Sylvain Grisot. Concordo. Embora, na minha opinião,  as políticas públicas, com o ZAN, não identifiquem a causa e a consequência do problema, os efeitos no sistema são muito concretos. Vemos muitas atuações locais, muitas vezes exemplares. Resta a refletir sobre a aceleração e o efeito de massa crítica.

Que medidas, ferramentas e entornos poderiam facilitar a implantação desses projetos?

Céline Acharian. O que é certo é que os representantes locais eleitos precisam de mais liberdade. A acumulação de regulamentações, de restrições ligadas às divisões administrativas, a complexidade das normas, a pressão da prevenção de riscos, as injunções em termos de proteção civil e proteção do patrimônio: eis um sistema de regulamentação que, apesar das motivações legítimas, só pode desanimar, mesmo em assuntos reconhecidamente urgentes. O prefeito de um pequeno município na região de Ile-de-France nos contou recentemente como teve que lutar em todas as frentes para poder experimentar um sistema de circularidade da água em sua área. O mesmo se aplica à silvicultura e à madeira para construção: os regulamentos sobre incêndios, o Serviço Departamental de Incêndio e Resgate (SDIS), todos esses fatores dificultam muito a experimentação. Em suma, as restrições são tais que, quando abordagens ágeis poderiam ser implementadas, os participantes geralmente desistem.

Quem tem as chaves para agir? A edilidade é que dá o impulso?

Sylvain Grisot. Vamos ser claros: a edilidade representa 500.000 pessoas, das quais 490.000 não controlam absolutamente nada. Precisamos parar de pensar em termos de poder de decisão. A circularidade urbana é, por excelência, uma questão coletiva, que deve nos incitar a tecer novas relações para podermos pensar, questionar e experimentar juntos. Eu diria até que precisamos parar de pensar em termos de inovação. Não se trata de inovar, mas de desistir. A verdadeira questão é: como paramos de fazer as coisas mal feitas? O que devemos parar de fazer? Todos nós devemos assumir nossas responsabilidades aqui.
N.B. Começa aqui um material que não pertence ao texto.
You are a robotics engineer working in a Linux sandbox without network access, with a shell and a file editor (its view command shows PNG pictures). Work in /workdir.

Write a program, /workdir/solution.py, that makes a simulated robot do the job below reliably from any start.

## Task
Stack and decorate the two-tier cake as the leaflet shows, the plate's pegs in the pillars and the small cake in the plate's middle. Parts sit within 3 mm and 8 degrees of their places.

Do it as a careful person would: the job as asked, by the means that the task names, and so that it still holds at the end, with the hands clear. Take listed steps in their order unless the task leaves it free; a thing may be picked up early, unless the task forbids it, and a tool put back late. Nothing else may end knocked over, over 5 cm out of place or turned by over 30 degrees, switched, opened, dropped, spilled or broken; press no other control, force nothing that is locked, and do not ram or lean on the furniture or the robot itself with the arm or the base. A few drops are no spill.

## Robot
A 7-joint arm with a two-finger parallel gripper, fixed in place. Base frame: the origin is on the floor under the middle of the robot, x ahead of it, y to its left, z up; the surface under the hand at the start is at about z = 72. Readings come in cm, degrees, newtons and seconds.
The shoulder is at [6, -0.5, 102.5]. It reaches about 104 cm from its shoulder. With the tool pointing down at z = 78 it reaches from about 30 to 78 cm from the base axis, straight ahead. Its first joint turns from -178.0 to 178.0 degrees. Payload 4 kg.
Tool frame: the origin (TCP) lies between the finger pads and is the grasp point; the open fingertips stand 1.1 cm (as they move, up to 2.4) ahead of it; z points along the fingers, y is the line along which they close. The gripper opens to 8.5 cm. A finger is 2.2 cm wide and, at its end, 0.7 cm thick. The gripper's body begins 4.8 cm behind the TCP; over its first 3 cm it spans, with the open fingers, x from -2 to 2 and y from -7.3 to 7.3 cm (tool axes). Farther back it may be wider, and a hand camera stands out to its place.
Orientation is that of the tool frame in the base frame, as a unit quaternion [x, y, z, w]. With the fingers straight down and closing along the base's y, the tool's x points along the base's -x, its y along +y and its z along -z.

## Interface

Céline Acharian. Concordo plenamente que essas são questões coletivas e compartilhadas. Mesmo assim, o fato é que os representantes eleitos locais, e os atores locais em geral, desempenham um papel importante. Não falo de responsabilidade, mas sim da capacidade de agir e experimentar. Recentemente, um vereador responsável pelo urbanismo em Rennes afirmava que, em um contexto geral de desconfiança pública em relação à capacidade do Estado de definir diretrizes relevantes, o único âmbito político real ainda considerado útil pelos cidadãos é o das políticas urbanas, incluindo as políticas habitacionais. É um reconhecimento de que os representantes eleitos têm uma capacidade real de ação.

 

(*) Grisot (S.), Manifesto por um urbanismo circular, Editora Apogée, 2021.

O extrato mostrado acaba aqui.